Elongated ancient skulls have long been touted as evidence for alien visitation by certain fringe history groups, but a recent feature article on LiveScience points out that the cultural practice of modifying skulls is in fact extremely widespread across the world, and has been for thousands of years – right up till the modern day.
“Cranial modification has been found in skulls from Europe, the Near East, Africa, Asia and Oceania,” bioarchaeologist Matthew Velasco points out. And although it is most strongly associated with the Americas, “that doesn’t necessarily mean it was more common there; rather, evidence of shaped heads may have been better preserved in the Andes, where the cool, dry conditions did not degrade mummified remains as quickly.”

According to the LiveScience article, archaeologists have found elongated skulls “on every continent except Antarctica” – and whatsmore, “it seems to have been independently invented in multiple places.”
And the deliberate modification of human craniums likely has very deep roots in history:
[T]he oldest archaeological evidence of head shaping comes from Australia. Two artificially flattened skulls were discovered in the southern state of Victoria at the site of Kow Swamp, which is at least 13,000 years old.
And ancient skulls reveal the practice boomed in the Neolithic period, appearing in Europe around 12,500 years ago, in China around 11,000 years ago, and in what is now Iran around 10,000 years ago…
Experts have identified a vast array of apparatuses were used to modify craniums, but “the most typical method would be just wrapping the baby’s head circumferentially and making a longer, more conical shape,” bioarchaeologist Christina Torres told LiveScience, with head wrapping beginning by around 6 months of age and ending within a year or two.
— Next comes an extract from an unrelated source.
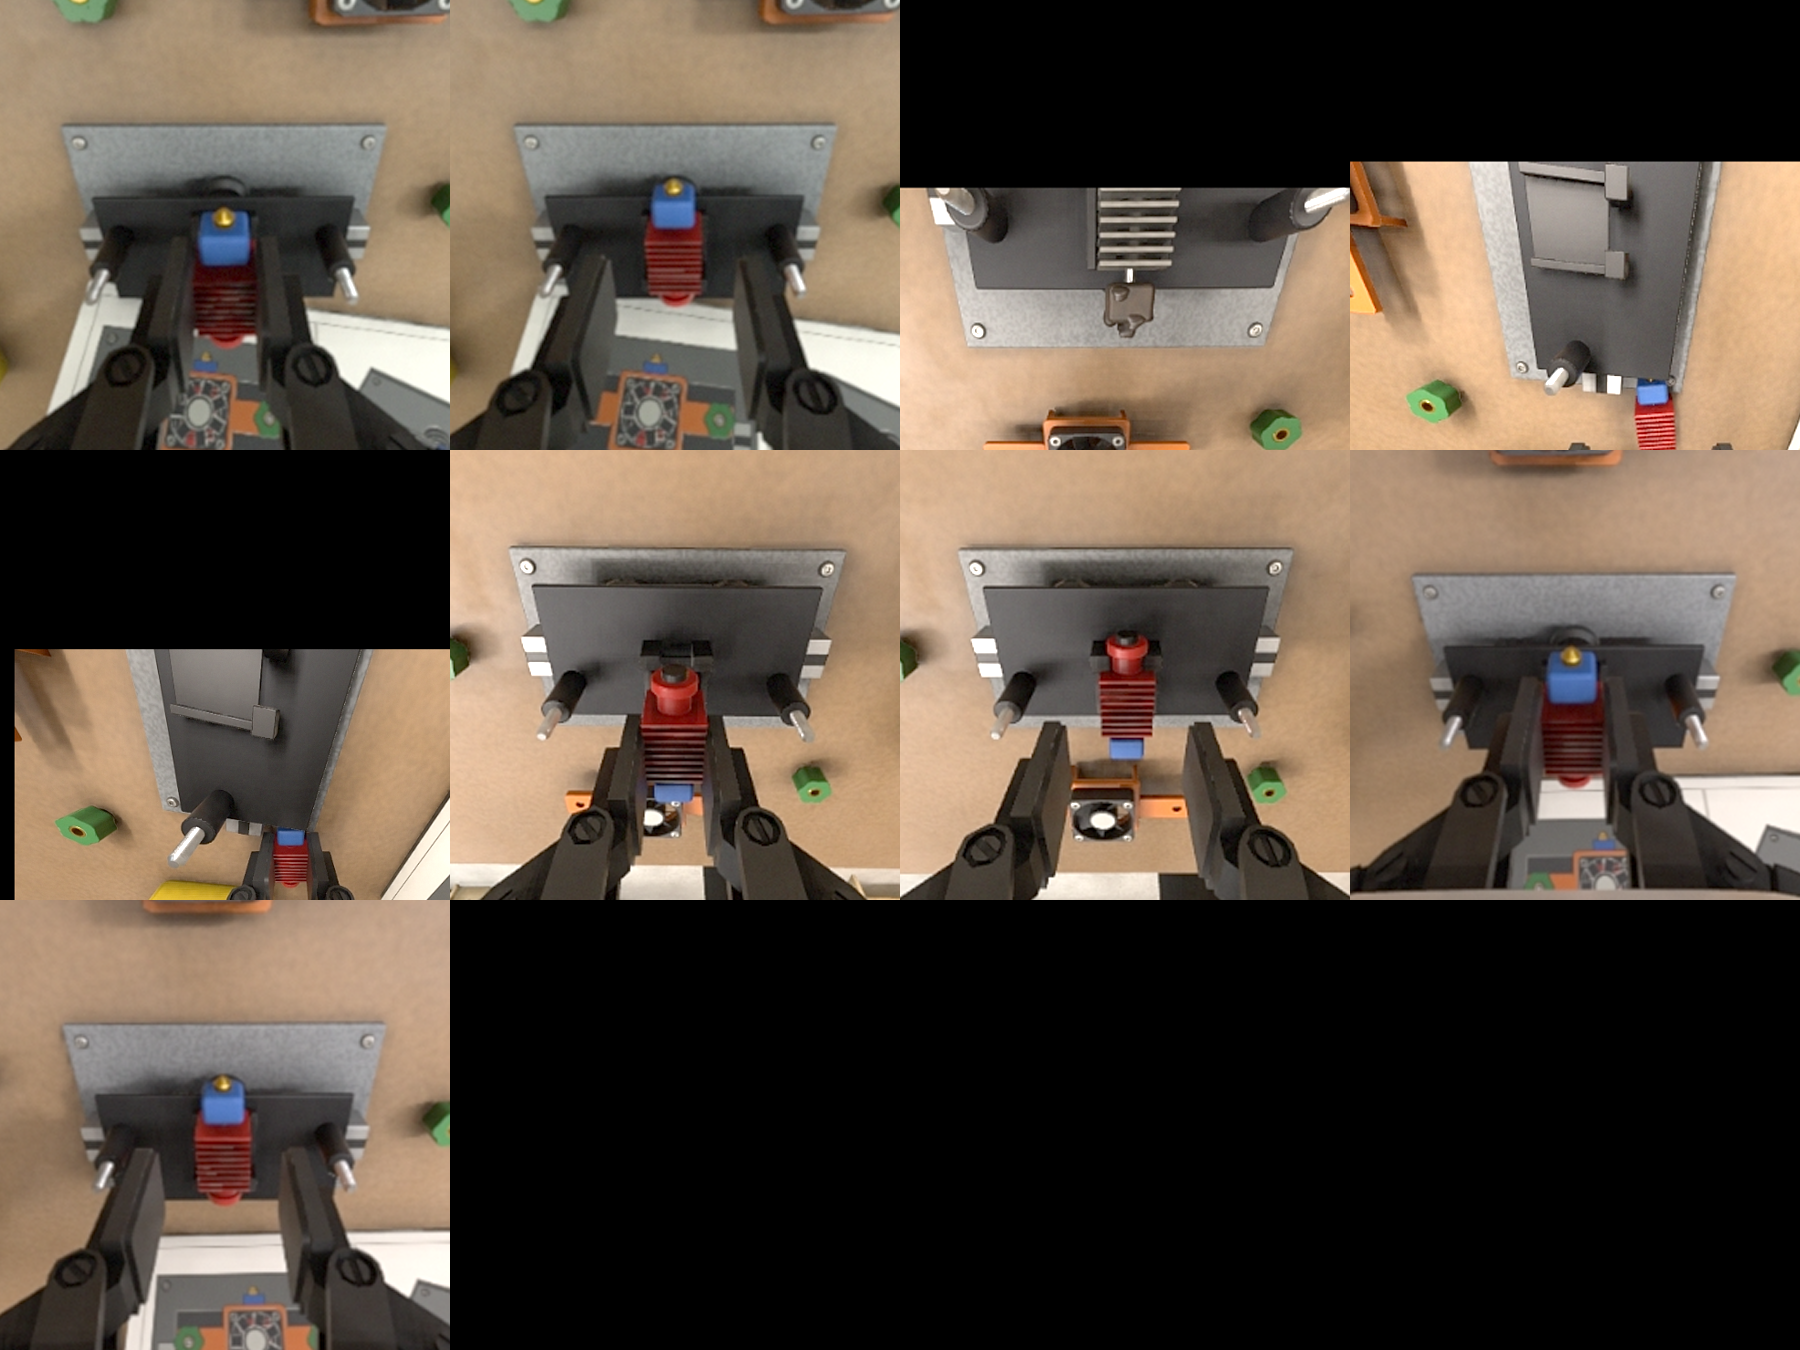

And just as cranial modification has been found in a number of countries, and many techniques used, there also seem to be a wealth of reasons behind the practice. In some places it seems to have been a marker of group status, other places clan membership, and in some cases for aesthetic reasons, a beauty standard like foot binding is today in places in Asia. Meanwhile, the Collagua people of Peru “told the Spanish that they shaped the heads of their children like the mountain from which they come,” Velasco says. And among the pre-hispanic people of the Andes, it was “basically a child-rearing practice,” Torres says. “In the same way that some people swaddle their children, the same way that there’s religious circumcision, you bind the heads of your children because that is what we do to our children.”
A surprising fact about cranial modification also is that, while many people think it was an ancient practice (which it was), it persisted in cultures across the world right up to modern times. It was documented less than a century ago in the Arawe people in Papua New Guinea and –as the LiveScience article points out – even in the early 20th century in France, “where some parents chose to band their newborns’ heads immediately after birth for up to four years in a practice called bandeau, which practitioners thought protected babies from injury.” This so-called “Toulouse deformity” declined in popularity and disappeared by World War I.

The key thing to remember is that, while we in the 21st century might find the idea of modifying the cranium to be a weird thing to do, we do other ‘similar’ things that other cultures might give side-eye to – many of which also have ancient origins:
The practice of shaping an infant’s head to look like an “alien’s” may seem foreign or bizarre to us in the 21st century. But the human body has long been a canvas for cultural, spiritual and personal expression.
The earliest known tattoos date back at least 5,000 years in Copper Age Europe, tooth filing and “grills” go back 2,000 years to the Maya, and neck elongation was practiced 1,000 years ago in Southeast Asia. Today, we tend to modify the soft tissues of our bodies through common practices like ear piercing and circumcision, but also more uncommon procedures like horn implants, eyeball tattooing and Brazilian butt lifts.
As bioarchaeologist Matthew Velasco points out to LiveScience: “Cranial modification is part of a practice that is universal: body modification and presentation.”